А отними все то, что дали
Ему в тысячелетьях мы,
С чем он остался бы, опальный?
С песком и камнем Колымы?
Но что ему! Людских молений
Не хочет слышать он и знать.
Он верит: пена поколений
Все так же будет прибывать.
Иду я в шелесте и блеске,
Осыпан лиственной молвой.
И таю вместе с перелеском,
С его летящею листвой.
***
Урал… Привыкли на ура!
А на ура не все дается.
Пора тебе, Урал, пора
Вернуть искусство лозоходца.
Лозой промерить глубь времен,
Рельеф и складчатость породы,
Лозой привлечь грозу, озон
И благосклонность всей природы.
Лозой… Иначе жить нельзя…
Теперь несложно кануть в Лету.
Не зря и сам ты, как лоза,
Лег меж двумя частями света.
Лозою гибкой оснащен,
И в глубь земли, и в глубь времен
Ты, как проходчик, погружен,
Дни раздвигая, словно ветки,
Идешь вперед и ставишь метки.
Тебе, идущему с лозой,
Тебе, шуршащему кирзой,
Тебе, умытому росой,
Пора вернуться из разведки.
***
Жизнь рассказываемая — вся! —
Мелькнувшая, как сновиденье,
Вся вставится в стихотворенье,
Как занавеска, паруся.
И хорошо, коль довелось
Сказать, увидев эти строки:
“Белеет парус одинокий!”
Да вот белеет ли? Вопрос…
***
Ждать нечего. Народ, терпи!
Нас не спасут ни те, ни эти.
Все было на твоем пути —
За лихолетьем лихолетье.
И остается лишь терпеть…
Не звать же золотую рыбку?
Опять нашлось, кому и петь,
Кому считать свои прибытки…
***
Своим терпеньем удивляя,
Как от трамвая до трамвая,
Живем мы от обвала до обвала…
Чего тут только не перебывало!
А все народ, как лес, редея,
Стоит, не спрашивая: где я?
Не ждя, что кто-нибудь ответит,
В каком живем тысячелетье.
***
Зачем-то летела стрела
На болото, к лягушке?
Зачем-то считала года
Вещунья кукушка?
И что же, все это не счет?
И все это враки?
И солнце напрасно печет?
Напрасны прекрасные маки?
Так нет же! Когда я слежу
Вхождение рассвета,
Я с небом дружу,
С землею согретой.
Так нет же! Родимая пядь…
Здесь хватит земли мне лежать.
***
Видишь, бабуля, денежные потоки?
Слышишь, как они шелестят, омывая твой дом?

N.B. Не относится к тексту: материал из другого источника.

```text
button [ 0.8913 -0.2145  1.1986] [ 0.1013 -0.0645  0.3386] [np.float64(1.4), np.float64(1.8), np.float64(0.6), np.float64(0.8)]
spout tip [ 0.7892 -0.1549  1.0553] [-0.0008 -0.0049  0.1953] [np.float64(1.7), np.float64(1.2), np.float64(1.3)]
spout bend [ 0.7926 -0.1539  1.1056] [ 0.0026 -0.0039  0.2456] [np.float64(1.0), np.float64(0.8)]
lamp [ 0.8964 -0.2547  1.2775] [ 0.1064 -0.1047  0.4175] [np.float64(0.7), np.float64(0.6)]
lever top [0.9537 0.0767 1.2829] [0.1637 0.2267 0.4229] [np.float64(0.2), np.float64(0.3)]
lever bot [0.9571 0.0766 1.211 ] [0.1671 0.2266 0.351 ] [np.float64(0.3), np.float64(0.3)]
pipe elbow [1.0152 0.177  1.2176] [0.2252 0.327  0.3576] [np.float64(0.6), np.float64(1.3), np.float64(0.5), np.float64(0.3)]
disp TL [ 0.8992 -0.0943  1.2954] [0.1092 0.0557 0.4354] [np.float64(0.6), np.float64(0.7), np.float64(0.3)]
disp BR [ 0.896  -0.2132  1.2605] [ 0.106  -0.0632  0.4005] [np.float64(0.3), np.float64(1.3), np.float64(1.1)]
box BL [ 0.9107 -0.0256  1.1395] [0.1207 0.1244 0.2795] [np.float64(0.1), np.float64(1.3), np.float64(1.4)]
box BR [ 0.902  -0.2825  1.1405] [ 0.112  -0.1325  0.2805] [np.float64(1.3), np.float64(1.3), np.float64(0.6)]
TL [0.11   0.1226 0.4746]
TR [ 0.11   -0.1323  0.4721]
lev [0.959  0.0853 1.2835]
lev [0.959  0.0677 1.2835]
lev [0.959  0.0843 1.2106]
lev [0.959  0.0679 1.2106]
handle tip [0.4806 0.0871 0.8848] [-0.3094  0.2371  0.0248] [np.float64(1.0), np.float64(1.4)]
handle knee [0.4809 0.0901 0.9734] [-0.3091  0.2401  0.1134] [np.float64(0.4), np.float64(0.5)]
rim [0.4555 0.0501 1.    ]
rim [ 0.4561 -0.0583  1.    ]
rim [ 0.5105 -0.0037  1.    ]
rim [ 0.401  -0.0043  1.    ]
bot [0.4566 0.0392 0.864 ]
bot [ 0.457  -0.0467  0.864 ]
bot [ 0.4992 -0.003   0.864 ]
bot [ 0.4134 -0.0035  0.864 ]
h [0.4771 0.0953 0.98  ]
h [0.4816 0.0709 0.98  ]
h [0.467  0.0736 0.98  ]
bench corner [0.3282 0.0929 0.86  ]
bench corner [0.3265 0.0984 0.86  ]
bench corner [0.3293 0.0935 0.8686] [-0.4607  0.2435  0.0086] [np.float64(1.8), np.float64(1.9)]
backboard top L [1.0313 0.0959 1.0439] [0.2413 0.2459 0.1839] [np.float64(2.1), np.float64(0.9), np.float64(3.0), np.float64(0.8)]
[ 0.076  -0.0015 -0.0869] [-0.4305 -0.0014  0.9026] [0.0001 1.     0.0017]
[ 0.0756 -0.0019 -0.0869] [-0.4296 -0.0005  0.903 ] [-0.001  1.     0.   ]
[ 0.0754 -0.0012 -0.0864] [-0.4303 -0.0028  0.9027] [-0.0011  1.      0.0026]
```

Видишь, бабуля, сколько там денег? Столько,
Что иногда даже и остаются брызги на доме твоем…
Помолись, бабуля, Господу: надоумил бы президента,
И хоть бы узенькую канавку он к избенке твоей прокопал.
Ты ли не заслужила! В рукавицы брезентовые
Въелся, поди-ка, навеки бабий лесоповал.
То, что тебе, бабуля, принадлежит по праву,
Надо просить, как милость. Слышишь, шумит поток?
Это гонит деньги родная твоя держава.
Единой капли не пало пока что на твой порог.
***
— Ты — по стенке… по стенке… Или
Упадешь. Подъемец-то крут!
Подчистую, считай, разорили,
А теперь вот советы дают.
Мать Россия! Умолкните, оды!
Прочь дежурных твоих звонарей!
Снова только терпеньем народа
Возвратишься ты к жизни своей.
А спасители… Снова на площадь —
Имена их, как встарь, выкликать?
Только молча опять усмехнешься.
Ты-то знаешь, кто спас нас опять.
***
Осень пышет — большой самовар —
Светит медью и тонким узором.
Пить бы чай за простым разговором,
Да нельзя! Подступает уж край.
Чуть прихлынет — и снова откат.
И стареет вода по колодцам.
И такой у подсолнуха взгляд —
Не дай Бог невзначай уколоться.
Зашершавел, да-да, зашершавел,
Зашершавел, щетиной оброс
Край родной.
Только солнце берез
Так же светит в осеннем расплаве.
Значит, все еще можно спасти —
Не спасенное невозвратимо,
Если каждое утро — с пяти,
Каждый день — до лампад негасимых.
***
Успею ли я выгореть дотла?
Восьмидесятое подкатывает лето.
А может, в каждом остается что-то недопето?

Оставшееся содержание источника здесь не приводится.